Of course at one time truth was on a pedestal, even for democracy-driven public institutions. After all, Wisconsin did write the search for truth into that mission statement, and it remains there: “Basic to every purpose of the [Wisconsin] system is the search for truth“. And here in Kentucky in the late 19th century, the opening of our second state college (and our second land-grant college)—the State Normal School for Colored Persons, now Kentucky State University—was lauded with a poem that emphasized the idea of a truth that students would study:
Where’er we look, where’er we turn we find
New evidence of Thy creative mind;
Throughout creation, whereso’ever we scan,
Proofs of Thy goodness both to beast and man,
All testify of Thee, our spirits yearn
To know Thee more; and in Thy works discern
Thy truths—from Thee this lesson gain,
How we may beings noblest heights attain.
(This poem, and the early years of Kentucky State University, will be the subject of a future post.)
Of course, not-democratic Science does not care whether states are lauding truth or are trying to legislate it, or whether people like mathematics or not.

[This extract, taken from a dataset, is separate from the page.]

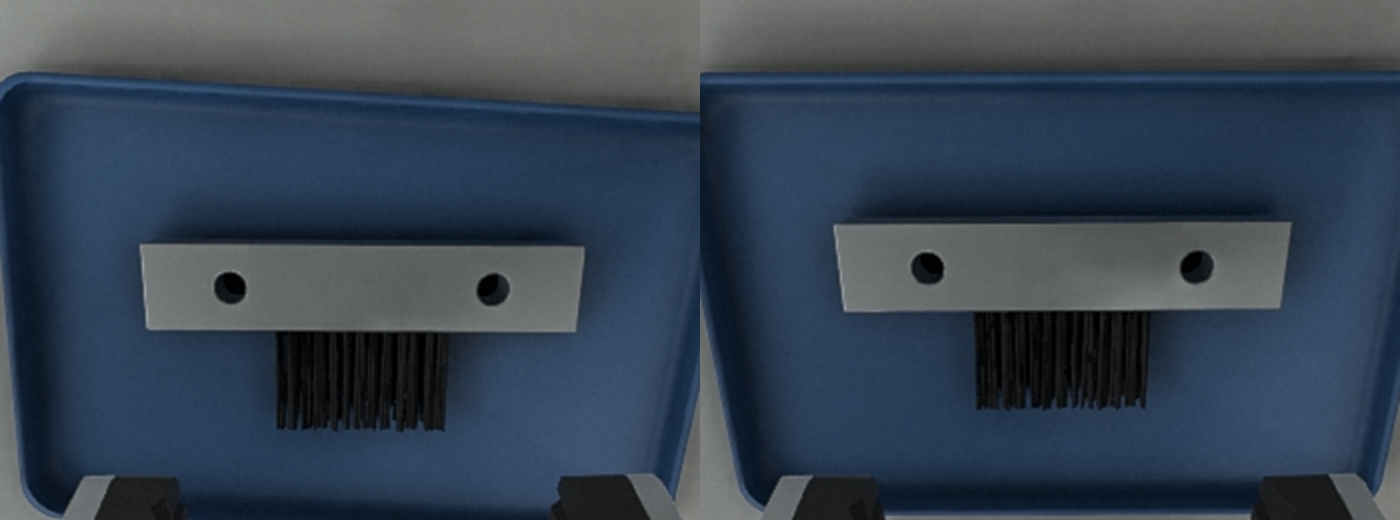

It does not care that the town democratically arrived at the decision to spend money on something that will yield a noticeable upgrade for the school (i.e. the gym) rather than on an expensive fix for a problem the average person cannot see anyway (i.e. the foundation). The truth is true regardless. If it is not recognized and valued, then the school building might just collapse in a storm, or a bunch of children might get the measles. Even a pluralistic modern society needs to figure out how to value truth, and we scientists ought to consider this if we want society to value science.